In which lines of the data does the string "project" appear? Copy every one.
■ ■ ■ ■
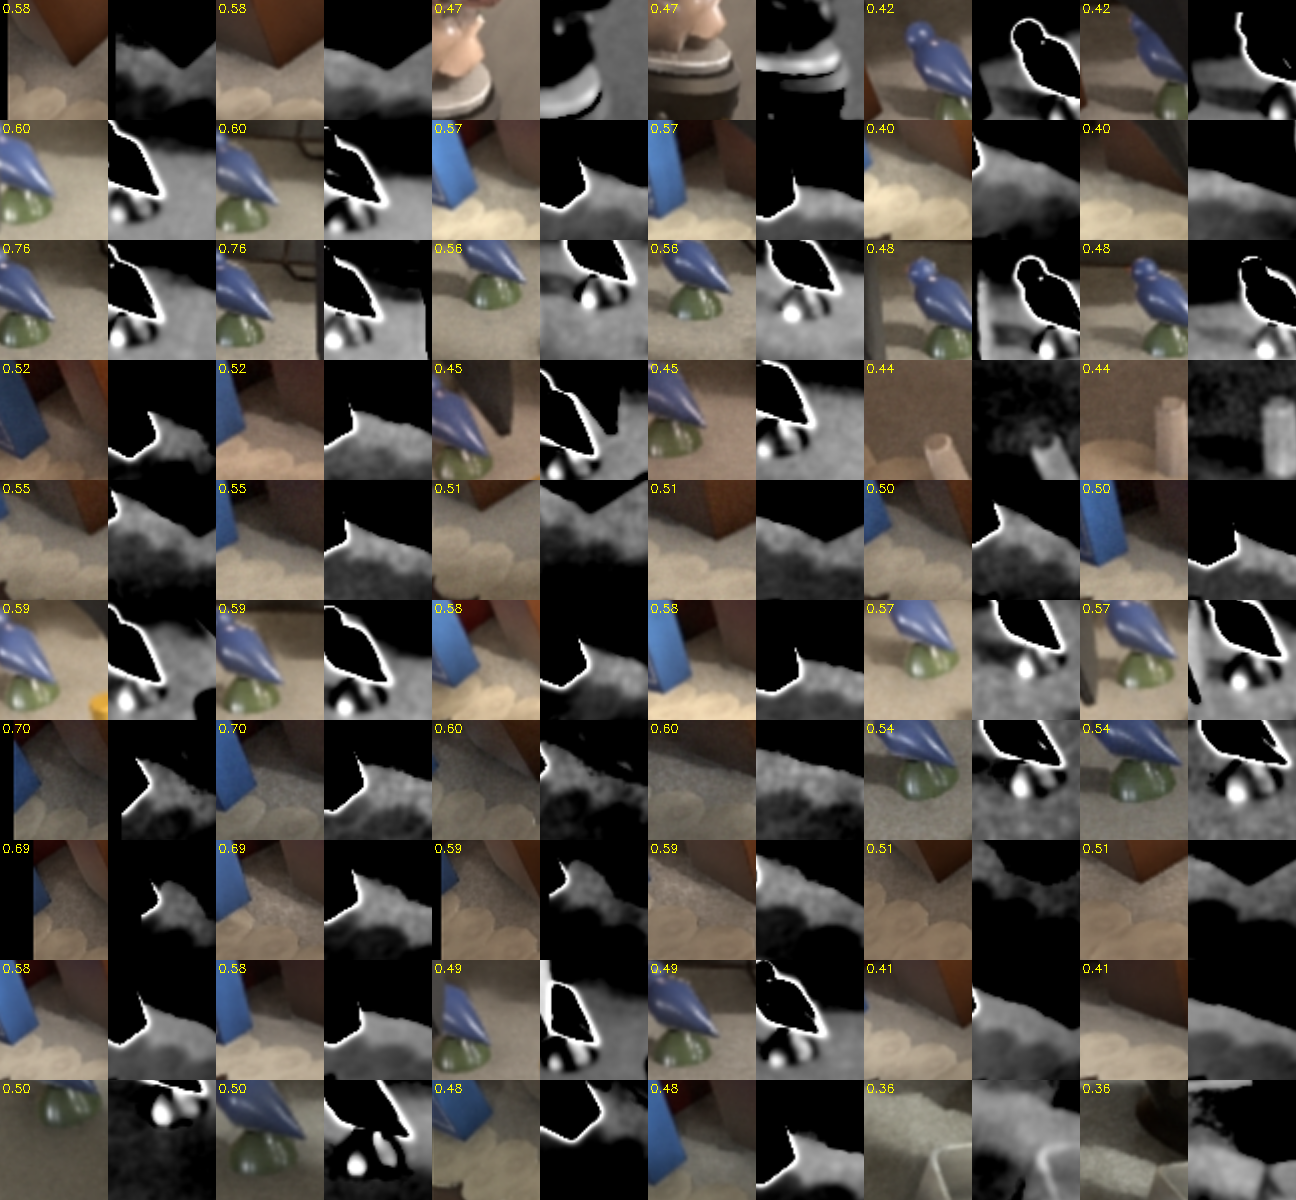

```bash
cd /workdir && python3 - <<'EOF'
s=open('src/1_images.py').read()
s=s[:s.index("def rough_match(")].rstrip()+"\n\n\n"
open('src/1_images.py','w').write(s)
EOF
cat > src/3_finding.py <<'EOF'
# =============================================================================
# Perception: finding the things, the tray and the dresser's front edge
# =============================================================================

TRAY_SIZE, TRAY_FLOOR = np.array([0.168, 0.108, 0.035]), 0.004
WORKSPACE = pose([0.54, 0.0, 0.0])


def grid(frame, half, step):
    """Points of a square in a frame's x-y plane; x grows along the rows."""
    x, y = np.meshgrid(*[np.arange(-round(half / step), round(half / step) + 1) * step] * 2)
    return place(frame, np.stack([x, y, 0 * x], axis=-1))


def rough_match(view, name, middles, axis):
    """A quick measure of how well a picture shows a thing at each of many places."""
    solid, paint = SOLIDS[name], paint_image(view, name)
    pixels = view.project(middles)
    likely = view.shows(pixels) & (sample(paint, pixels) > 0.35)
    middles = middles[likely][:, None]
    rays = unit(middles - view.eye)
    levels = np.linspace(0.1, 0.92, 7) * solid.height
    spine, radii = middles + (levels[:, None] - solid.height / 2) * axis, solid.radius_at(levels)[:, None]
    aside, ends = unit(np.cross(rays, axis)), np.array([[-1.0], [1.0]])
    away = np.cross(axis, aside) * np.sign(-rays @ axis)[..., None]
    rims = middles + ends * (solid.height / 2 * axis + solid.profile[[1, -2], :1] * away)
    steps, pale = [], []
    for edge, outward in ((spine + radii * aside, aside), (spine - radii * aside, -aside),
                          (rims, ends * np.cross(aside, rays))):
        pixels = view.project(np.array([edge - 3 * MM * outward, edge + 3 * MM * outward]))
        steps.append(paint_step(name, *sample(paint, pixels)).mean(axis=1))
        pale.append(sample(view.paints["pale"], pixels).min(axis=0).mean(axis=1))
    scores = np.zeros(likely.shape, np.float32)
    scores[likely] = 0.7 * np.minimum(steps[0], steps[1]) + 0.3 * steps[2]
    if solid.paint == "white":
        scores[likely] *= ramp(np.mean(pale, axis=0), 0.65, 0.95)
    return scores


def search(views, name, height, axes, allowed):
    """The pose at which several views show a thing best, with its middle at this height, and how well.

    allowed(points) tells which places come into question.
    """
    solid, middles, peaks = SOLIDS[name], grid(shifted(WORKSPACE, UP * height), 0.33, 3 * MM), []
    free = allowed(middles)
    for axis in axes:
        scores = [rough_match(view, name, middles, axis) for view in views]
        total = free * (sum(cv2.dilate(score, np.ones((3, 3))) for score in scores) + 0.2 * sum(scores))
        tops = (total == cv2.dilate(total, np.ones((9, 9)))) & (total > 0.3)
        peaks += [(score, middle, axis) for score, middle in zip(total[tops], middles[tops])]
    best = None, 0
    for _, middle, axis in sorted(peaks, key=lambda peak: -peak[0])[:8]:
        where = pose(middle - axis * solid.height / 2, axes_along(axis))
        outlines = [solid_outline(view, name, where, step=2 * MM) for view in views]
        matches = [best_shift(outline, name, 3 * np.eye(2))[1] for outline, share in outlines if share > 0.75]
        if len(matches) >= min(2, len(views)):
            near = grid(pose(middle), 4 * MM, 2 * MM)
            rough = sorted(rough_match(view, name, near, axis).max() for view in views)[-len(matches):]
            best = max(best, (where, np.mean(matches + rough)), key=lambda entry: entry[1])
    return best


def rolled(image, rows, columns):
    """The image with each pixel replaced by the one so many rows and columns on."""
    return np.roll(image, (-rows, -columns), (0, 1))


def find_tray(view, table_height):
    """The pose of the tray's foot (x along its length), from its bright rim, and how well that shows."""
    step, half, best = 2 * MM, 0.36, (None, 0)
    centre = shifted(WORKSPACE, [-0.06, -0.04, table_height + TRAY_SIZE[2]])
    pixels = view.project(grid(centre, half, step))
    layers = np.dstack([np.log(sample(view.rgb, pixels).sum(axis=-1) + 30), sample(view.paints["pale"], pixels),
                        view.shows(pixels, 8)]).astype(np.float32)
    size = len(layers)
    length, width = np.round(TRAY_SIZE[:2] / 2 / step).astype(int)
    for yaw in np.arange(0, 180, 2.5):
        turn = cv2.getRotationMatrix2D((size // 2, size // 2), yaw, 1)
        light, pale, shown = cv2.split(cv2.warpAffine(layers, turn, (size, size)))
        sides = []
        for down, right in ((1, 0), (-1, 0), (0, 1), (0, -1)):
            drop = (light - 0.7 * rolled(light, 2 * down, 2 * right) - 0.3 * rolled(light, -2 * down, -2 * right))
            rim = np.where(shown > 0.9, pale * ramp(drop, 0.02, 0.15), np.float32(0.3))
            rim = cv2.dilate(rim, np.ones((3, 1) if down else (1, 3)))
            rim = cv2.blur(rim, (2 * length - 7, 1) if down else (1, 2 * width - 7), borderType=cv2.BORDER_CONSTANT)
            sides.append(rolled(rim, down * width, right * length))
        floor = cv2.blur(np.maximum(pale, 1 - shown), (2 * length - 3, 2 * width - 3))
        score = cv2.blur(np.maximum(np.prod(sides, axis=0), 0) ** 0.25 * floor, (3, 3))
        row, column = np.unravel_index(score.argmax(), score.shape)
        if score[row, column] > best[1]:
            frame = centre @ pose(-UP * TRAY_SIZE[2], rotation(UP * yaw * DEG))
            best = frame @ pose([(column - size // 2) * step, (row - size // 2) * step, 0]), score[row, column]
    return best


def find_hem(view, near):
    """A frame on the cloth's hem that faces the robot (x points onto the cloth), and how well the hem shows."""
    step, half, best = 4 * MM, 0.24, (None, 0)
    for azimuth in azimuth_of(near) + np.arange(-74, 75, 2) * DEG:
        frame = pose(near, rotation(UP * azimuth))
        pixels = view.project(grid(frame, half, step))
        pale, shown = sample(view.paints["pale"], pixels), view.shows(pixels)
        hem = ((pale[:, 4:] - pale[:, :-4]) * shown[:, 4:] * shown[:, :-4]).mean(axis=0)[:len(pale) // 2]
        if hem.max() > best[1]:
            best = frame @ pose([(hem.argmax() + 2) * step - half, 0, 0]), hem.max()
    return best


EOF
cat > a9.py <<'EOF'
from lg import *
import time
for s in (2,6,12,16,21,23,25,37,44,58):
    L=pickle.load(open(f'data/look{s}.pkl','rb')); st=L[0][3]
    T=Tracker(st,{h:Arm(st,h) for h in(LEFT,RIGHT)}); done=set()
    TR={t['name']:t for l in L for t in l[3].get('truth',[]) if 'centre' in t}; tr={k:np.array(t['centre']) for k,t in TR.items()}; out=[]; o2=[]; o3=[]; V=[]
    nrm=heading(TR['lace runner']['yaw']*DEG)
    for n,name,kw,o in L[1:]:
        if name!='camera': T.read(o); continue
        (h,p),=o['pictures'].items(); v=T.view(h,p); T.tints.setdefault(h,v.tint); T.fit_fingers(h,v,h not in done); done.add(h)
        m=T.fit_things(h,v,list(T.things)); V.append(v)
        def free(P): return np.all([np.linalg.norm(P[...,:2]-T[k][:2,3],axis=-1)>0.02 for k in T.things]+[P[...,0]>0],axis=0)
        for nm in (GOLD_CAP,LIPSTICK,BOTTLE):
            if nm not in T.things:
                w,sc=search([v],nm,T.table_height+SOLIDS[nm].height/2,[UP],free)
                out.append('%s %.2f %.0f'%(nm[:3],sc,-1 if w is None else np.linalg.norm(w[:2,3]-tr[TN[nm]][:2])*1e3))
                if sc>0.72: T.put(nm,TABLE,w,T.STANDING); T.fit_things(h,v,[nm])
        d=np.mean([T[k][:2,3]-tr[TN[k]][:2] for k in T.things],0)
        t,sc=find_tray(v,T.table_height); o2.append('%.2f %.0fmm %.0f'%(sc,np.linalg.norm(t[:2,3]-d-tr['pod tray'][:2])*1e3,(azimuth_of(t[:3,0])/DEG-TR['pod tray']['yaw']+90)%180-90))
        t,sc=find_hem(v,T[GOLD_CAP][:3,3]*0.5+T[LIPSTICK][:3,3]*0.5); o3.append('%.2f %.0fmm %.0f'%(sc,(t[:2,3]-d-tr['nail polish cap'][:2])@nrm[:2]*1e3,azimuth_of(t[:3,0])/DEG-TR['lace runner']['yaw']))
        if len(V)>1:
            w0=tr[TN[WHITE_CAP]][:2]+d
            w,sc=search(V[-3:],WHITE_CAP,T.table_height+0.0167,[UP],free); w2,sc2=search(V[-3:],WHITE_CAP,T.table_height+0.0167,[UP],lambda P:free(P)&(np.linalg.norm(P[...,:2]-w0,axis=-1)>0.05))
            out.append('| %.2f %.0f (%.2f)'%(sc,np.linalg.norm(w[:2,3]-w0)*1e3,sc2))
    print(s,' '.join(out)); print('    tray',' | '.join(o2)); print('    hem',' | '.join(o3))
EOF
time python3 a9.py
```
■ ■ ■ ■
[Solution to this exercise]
    pixels = view.project(middles)
        pixels = view.project(np.array([edge - 3 * MM * outward, edge + 3 * MM * outward]))
    pixels = view.project(grid(centre, half, step))
        pixels = view.project(grid(frame, half, step))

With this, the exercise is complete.